Driven by increased retail spending, China has seen more significant growth than other major economies, thanks to the effective measures to put COVID-19 under control, according to experts.
China reported economic growth of 4.9 percent year-on-year in the third quarter, up from 3.2 percent in the second quarter. GDP growth reached 0.7 percent over the first three quarters, turning positive from negative 1.6 percent in the first half, according to the National Bureau of Statistics.
The strong economic data indicate that China is the first major economy in the world to resume growth at prepandemic levels, while economic activity in the United States, Europe and Japan has faltered.
“China has managed to get the pandemic much better under control than Europe and the US. As a result, the retail sector has been recovering much faster in China as consumers feel more secure to be in public spaces and in stores, compared to the countries which are still strongly impacted by the pandemic,” said Daniel Langer, CEO of brand strategy firm Equite and a professor of luxury strategy at Pepperdine University.
The luxury sector has been the driving force behind the retail recovery, he added.
In China, consumer spending rebounded to pre-pandemic levels for the first time.

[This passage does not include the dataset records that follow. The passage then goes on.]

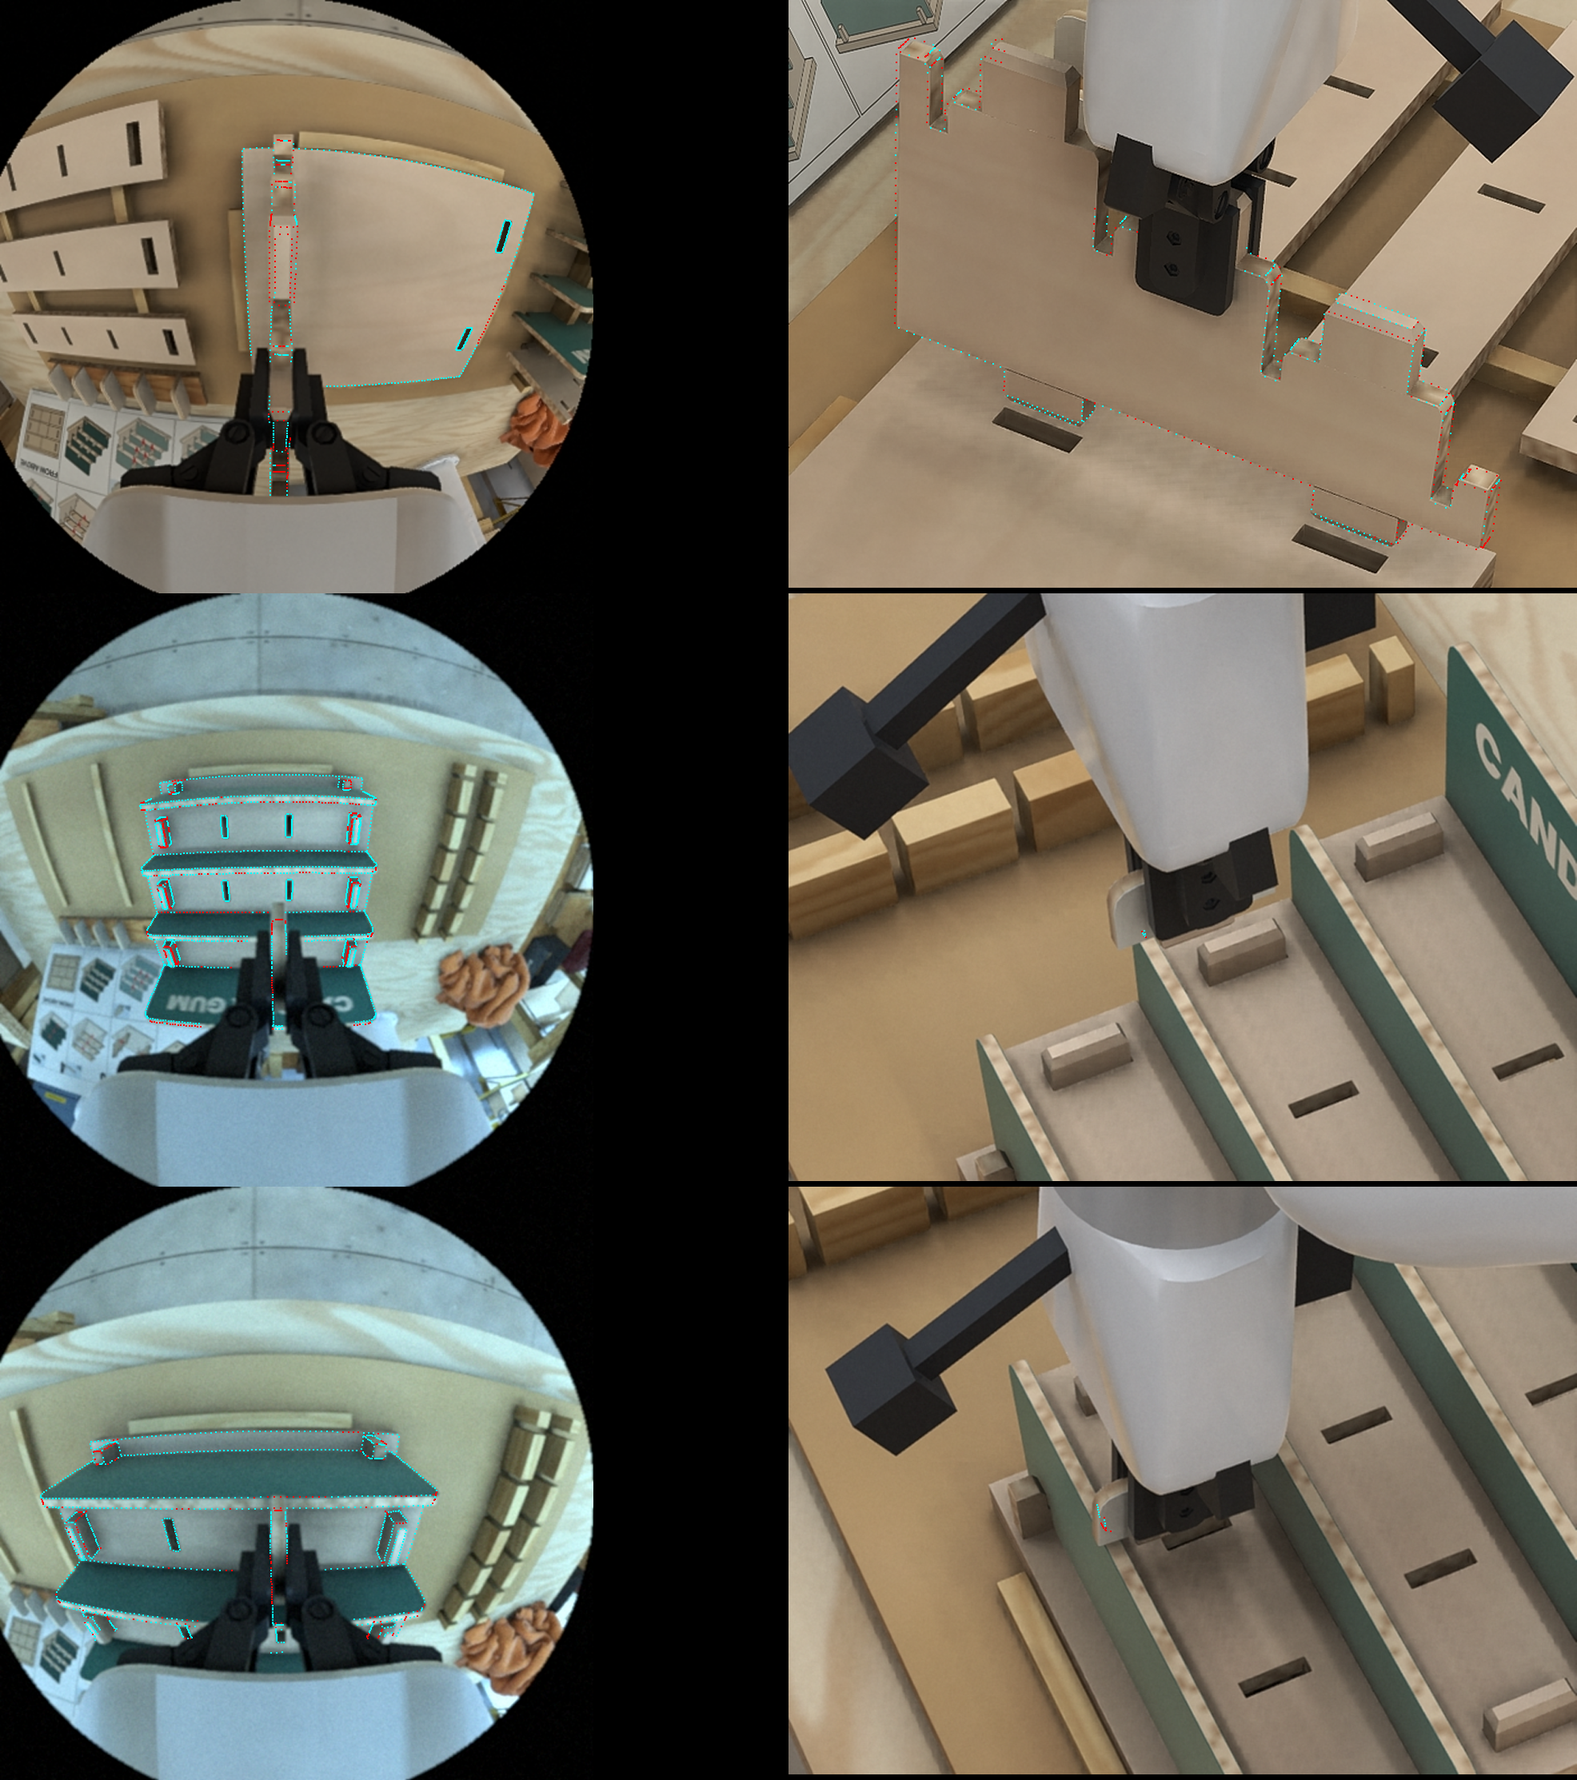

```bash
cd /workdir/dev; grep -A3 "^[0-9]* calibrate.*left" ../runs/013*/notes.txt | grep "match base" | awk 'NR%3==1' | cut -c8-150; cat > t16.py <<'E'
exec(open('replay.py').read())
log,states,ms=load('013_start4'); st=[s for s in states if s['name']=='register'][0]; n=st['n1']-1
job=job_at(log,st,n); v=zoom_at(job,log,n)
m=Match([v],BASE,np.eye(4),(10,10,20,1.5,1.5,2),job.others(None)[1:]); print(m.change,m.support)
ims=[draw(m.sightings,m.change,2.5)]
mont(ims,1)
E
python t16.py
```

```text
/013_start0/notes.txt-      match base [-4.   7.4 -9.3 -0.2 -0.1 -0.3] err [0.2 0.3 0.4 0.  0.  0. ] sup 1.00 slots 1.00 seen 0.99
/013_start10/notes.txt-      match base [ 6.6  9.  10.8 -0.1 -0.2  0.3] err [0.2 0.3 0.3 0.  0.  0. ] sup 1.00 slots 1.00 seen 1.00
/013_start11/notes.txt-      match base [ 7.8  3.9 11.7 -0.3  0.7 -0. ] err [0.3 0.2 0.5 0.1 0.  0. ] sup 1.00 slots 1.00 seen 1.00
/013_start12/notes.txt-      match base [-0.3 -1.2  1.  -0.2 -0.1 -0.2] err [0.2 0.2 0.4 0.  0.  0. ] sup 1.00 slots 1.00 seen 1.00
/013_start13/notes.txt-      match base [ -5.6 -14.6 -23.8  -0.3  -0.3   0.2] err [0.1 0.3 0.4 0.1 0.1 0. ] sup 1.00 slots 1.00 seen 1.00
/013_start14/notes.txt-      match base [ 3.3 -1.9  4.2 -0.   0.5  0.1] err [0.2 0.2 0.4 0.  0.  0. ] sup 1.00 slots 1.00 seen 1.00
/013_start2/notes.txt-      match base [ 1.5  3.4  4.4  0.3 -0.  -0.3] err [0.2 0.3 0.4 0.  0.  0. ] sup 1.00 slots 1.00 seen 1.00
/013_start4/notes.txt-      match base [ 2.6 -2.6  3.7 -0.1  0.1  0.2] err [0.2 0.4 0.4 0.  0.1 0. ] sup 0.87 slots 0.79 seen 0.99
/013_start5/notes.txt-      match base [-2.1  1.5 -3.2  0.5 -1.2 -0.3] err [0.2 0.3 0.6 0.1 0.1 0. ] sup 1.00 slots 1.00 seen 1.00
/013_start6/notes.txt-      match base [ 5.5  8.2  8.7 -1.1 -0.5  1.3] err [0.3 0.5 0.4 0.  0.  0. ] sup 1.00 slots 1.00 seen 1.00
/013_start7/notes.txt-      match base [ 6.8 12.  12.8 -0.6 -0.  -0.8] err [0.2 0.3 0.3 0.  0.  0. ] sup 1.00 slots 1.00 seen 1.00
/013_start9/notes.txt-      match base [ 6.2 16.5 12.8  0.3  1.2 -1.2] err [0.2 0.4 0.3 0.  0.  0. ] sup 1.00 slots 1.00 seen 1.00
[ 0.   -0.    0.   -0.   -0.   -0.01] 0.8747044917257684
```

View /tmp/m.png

Retail sales increased 3.3 percent year-on-year in September, sharply up from 0.5 percent in August, according to the NBS.
“The new pandemic wave in Europe and the US is a signal that the Western economies will be still hampered for months to come. To make matters worse, historically, the unemployment rate has been one of the economic indicators that recovers slowest,” said Langer. “The high unemployment rate in the US has the potential to hamper economic recovery far beyond 2021.”
The US Bureau of Labor Statistics reported the country’s unemployment rate at 7.9 percent in September, with 12.6 million people unemployed. The International Monetary Fund has forecast the US economy will shrink by 4.3 percent and China’s economy will grow at 1.8 percent this year.
Since the COVID-19 pandemic “has compounded challenges for brands”, companies need to focus on opportunities in China, “and go from defensive to offensive,” said Langer.
John Walsh, a retired professor of the University of Massachusetts Medical School, said: “China’s outstanding economic recovery is due indeed to the way it handled COVID-19. China’s effort stands out head and shoulders above every nation in North America and the EU.”
In contrast, the response of the US has been “a disgrace” and overall, there has been “a systemic failure “in the West, he said.